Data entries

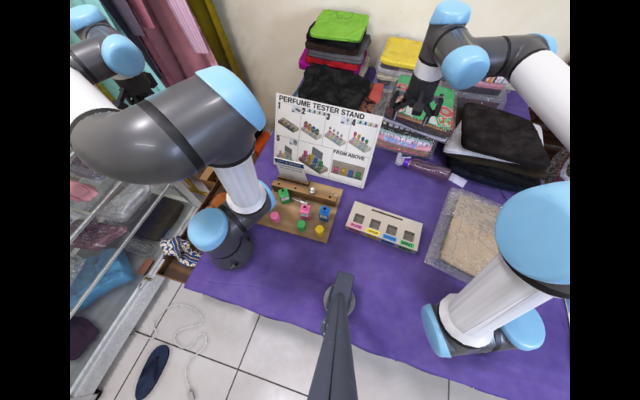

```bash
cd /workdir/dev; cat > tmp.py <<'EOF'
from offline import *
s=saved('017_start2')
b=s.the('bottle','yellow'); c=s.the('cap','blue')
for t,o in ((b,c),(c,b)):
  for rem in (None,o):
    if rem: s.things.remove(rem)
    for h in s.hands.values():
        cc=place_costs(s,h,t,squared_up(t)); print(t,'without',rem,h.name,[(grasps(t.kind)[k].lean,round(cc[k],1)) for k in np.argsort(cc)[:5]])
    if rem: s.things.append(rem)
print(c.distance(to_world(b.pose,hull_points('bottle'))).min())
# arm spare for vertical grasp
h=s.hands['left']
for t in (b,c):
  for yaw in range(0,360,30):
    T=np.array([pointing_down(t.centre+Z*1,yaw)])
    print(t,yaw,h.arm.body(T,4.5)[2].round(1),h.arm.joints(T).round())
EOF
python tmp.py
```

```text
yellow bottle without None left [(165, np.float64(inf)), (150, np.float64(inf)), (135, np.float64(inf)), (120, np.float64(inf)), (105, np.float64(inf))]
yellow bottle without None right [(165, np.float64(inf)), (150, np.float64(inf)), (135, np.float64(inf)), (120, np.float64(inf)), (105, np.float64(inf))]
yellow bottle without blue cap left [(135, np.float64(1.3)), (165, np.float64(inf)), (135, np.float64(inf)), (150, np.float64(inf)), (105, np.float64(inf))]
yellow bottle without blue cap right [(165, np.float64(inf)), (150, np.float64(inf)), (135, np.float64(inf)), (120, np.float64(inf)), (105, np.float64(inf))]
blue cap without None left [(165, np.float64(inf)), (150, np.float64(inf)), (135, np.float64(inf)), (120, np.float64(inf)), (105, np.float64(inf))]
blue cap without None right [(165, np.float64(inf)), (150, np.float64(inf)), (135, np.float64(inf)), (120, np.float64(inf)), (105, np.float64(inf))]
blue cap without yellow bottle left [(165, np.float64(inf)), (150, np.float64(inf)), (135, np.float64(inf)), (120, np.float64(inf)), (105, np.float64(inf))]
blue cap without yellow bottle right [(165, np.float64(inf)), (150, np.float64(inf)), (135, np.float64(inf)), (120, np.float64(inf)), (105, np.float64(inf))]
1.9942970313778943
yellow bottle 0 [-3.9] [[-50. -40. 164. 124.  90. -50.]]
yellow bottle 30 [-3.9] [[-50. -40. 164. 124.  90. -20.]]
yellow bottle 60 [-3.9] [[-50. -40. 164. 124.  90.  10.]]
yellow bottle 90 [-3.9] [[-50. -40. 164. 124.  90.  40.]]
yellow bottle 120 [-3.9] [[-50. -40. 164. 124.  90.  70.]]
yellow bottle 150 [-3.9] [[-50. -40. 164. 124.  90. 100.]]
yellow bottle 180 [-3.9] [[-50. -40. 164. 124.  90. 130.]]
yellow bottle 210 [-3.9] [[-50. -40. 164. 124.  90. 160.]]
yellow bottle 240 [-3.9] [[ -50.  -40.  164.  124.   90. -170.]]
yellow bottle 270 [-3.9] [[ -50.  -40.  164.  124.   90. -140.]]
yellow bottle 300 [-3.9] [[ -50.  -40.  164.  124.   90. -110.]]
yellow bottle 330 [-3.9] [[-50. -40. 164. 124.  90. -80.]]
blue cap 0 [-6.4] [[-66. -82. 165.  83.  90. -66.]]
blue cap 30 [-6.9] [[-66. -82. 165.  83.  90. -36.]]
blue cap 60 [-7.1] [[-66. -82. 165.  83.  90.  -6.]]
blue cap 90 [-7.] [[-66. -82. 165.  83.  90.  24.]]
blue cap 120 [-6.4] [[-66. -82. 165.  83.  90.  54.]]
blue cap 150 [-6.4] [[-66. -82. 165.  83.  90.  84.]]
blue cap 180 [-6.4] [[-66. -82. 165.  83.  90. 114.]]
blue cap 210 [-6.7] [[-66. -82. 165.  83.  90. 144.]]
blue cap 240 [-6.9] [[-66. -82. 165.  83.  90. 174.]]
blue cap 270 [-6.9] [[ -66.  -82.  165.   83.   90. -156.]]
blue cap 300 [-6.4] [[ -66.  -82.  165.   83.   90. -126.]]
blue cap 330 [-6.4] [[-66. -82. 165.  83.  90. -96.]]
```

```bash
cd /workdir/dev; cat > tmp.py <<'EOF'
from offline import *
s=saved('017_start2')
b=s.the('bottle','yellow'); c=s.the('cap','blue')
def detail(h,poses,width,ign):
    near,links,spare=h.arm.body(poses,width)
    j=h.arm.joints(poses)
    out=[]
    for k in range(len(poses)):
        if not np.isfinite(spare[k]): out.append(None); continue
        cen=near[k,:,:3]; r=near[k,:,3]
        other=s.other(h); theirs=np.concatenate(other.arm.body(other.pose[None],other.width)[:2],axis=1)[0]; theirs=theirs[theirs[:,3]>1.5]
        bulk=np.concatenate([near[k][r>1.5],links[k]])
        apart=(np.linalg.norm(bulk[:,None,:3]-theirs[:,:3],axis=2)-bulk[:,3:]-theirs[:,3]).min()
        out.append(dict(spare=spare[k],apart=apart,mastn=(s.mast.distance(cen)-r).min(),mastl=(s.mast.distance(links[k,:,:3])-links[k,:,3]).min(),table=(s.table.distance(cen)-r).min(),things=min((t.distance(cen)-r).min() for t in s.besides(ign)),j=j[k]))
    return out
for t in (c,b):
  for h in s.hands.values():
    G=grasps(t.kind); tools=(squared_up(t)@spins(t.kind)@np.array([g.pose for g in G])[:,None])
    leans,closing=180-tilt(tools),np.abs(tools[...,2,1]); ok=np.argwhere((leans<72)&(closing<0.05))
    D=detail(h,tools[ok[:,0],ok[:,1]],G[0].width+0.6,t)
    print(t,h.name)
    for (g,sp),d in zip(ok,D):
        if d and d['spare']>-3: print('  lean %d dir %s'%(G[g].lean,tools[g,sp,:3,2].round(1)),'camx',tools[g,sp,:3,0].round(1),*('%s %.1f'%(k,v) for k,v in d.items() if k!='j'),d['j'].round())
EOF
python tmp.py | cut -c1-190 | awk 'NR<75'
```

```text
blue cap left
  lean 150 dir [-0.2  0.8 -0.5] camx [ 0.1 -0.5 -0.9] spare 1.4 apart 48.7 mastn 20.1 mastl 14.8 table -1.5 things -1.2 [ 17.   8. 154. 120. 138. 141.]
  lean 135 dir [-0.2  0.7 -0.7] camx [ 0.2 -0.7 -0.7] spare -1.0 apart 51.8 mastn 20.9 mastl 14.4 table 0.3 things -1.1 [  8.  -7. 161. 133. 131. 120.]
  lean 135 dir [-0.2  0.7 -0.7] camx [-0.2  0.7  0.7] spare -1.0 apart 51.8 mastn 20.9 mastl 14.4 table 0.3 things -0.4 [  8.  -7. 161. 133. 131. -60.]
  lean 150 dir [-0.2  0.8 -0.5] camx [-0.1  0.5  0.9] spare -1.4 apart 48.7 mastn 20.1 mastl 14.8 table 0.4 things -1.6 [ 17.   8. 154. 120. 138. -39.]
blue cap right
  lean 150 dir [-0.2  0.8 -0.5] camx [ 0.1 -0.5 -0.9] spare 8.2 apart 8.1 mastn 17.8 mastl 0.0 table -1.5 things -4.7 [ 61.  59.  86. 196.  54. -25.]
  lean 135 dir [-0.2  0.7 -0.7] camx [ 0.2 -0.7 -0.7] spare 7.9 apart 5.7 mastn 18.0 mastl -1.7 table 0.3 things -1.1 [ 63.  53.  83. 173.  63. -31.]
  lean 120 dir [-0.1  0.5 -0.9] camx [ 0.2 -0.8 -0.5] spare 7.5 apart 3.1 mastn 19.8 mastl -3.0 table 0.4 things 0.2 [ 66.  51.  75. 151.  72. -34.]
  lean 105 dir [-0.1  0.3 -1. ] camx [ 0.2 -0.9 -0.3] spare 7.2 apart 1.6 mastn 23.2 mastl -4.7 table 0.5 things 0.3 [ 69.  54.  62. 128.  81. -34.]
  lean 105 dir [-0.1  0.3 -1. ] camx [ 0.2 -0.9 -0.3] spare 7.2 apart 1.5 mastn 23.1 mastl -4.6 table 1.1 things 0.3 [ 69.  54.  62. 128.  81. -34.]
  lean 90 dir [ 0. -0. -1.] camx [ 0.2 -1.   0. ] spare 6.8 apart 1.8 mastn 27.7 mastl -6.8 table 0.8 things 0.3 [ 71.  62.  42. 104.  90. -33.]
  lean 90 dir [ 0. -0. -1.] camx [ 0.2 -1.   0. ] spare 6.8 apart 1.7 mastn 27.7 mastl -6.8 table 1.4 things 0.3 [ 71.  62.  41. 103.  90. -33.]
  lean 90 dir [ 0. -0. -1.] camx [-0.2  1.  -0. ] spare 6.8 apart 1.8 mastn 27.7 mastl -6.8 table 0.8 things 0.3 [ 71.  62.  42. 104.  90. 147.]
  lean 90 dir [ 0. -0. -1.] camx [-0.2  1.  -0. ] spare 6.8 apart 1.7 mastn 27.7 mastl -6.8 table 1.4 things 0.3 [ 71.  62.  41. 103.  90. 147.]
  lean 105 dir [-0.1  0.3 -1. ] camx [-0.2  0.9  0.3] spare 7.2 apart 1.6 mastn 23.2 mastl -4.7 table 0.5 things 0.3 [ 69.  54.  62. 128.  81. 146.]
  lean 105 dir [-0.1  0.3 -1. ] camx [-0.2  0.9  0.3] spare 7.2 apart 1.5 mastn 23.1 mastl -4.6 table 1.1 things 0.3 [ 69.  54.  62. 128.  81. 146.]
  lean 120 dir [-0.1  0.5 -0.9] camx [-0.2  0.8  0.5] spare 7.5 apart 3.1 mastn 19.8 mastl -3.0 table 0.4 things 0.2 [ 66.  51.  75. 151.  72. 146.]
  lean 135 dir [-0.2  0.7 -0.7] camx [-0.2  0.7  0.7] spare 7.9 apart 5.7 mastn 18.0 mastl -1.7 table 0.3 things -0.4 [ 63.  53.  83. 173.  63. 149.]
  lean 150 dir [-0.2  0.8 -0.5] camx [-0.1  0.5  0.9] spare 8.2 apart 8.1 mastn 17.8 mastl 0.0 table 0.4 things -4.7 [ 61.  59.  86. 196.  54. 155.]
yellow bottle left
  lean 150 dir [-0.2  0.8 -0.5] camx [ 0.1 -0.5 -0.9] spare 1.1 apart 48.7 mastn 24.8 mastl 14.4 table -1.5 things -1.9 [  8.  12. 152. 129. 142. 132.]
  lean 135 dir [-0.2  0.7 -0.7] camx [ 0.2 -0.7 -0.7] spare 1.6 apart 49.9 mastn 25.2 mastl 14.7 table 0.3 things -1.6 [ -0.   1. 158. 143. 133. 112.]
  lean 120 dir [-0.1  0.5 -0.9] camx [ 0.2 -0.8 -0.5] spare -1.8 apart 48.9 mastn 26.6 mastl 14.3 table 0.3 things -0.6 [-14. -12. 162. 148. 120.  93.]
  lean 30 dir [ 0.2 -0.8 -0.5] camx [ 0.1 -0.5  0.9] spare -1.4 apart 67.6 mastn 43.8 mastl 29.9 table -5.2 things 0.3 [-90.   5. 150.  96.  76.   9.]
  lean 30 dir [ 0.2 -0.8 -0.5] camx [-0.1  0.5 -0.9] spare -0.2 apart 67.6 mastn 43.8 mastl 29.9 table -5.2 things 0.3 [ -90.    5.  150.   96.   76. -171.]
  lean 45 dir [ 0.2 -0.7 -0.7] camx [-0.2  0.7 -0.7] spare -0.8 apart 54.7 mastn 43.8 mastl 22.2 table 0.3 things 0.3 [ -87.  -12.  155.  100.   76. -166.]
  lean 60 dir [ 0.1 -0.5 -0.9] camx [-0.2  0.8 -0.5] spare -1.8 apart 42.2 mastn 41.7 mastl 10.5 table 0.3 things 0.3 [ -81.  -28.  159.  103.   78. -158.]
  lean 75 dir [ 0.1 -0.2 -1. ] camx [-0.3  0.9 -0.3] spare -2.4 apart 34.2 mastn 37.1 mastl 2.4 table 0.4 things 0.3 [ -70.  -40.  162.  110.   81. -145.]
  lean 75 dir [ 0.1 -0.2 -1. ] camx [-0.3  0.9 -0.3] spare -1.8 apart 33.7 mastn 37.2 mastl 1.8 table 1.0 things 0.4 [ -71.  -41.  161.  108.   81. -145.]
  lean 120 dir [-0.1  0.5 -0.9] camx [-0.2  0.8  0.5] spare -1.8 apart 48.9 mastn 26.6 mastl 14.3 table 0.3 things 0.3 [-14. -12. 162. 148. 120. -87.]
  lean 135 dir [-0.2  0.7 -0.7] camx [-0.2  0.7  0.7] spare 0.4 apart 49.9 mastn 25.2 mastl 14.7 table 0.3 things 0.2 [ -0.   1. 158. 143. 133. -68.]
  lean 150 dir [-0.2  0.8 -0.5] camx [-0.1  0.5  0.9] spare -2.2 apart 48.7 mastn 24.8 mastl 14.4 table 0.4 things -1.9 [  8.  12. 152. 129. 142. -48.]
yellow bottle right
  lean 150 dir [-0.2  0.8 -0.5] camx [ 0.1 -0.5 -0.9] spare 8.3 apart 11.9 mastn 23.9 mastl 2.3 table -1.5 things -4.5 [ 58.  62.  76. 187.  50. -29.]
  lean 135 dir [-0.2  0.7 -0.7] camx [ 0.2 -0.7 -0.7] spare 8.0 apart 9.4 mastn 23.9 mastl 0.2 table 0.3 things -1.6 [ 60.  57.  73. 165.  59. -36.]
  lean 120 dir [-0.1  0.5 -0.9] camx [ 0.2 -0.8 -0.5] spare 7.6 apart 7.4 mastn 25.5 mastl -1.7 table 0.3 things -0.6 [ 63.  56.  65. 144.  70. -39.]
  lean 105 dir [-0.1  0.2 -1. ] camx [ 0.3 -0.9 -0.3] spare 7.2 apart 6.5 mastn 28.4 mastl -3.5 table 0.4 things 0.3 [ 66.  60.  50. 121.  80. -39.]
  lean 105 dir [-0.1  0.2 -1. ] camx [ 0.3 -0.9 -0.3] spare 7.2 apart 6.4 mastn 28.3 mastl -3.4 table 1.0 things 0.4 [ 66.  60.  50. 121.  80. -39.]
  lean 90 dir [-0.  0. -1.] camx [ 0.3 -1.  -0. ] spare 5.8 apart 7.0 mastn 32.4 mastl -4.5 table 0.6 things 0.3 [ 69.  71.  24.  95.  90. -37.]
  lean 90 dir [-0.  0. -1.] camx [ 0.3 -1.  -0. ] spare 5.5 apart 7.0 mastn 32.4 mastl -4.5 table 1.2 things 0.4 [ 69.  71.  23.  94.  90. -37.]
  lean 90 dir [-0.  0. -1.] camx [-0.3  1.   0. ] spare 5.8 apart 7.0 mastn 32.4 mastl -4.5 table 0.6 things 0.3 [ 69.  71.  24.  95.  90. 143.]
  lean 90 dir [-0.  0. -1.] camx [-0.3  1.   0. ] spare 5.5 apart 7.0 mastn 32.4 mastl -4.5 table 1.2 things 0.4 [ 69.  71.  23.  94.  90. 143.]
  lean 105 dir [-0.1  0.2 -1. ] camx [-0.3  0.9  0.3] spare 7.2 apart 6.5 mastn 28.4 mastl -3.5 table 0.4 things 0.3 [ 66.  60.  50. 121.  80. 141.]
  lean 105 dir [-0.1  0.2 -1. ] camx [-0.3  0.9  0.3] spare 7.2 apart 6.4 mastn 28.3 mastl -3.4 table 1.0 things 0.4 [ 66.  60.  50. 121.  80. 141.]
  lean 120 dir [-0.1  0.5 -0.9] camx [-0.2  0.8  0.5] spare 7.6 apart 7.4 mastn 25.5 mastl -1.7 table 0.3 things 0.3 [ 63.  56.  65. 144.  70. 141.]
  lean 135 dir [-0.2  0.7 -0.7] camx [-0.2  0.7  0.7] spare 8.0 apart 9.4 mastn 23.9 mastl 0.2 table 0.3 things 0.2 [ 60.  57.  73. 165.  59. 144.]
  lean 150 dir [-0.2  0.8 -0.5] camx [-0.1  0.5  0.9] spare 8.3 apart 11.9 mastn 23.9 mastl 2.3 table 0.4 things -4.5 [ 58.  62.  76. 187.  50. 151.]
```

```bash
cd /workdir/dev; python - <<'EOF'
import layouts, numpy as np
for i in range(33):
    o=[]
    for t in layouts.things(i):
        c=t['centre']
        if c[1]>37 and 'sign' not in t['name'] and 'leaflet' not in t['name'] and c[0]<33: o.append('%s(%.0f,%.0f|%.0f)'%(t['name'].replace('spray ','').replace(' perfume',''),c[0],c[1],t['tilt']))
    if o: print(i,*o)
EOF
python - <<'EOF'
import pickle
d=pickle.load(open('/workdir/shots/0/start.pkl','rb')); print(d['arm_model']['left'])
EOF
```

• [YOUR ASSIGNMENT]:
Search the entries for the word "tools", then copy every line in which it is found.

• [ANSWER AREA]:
    G=grasps(t.kind); tools=(squared_up(t)@spins(t.kind)@np.array([g.pose for g in G])[:,None])
    leans,closing=180-tilt(tools),np.abs(tools[...,2,1]); ok=np.argwhere((leans<72)&(closing<0.05))
    D=detail(h,tools[ok[:,0],ok[:,1]],G[0].width+0.6,t)
        if d and d['spare']>-3: print('  lean %d dir %s'%(G[g].lean,tools[g,sp,:3,2].round(1)),'camx',tools[g,sp,:3,0].round(1),*('%s %.1f'%(k,v) for k,v in d.items() if k!='j'),d['j'].round())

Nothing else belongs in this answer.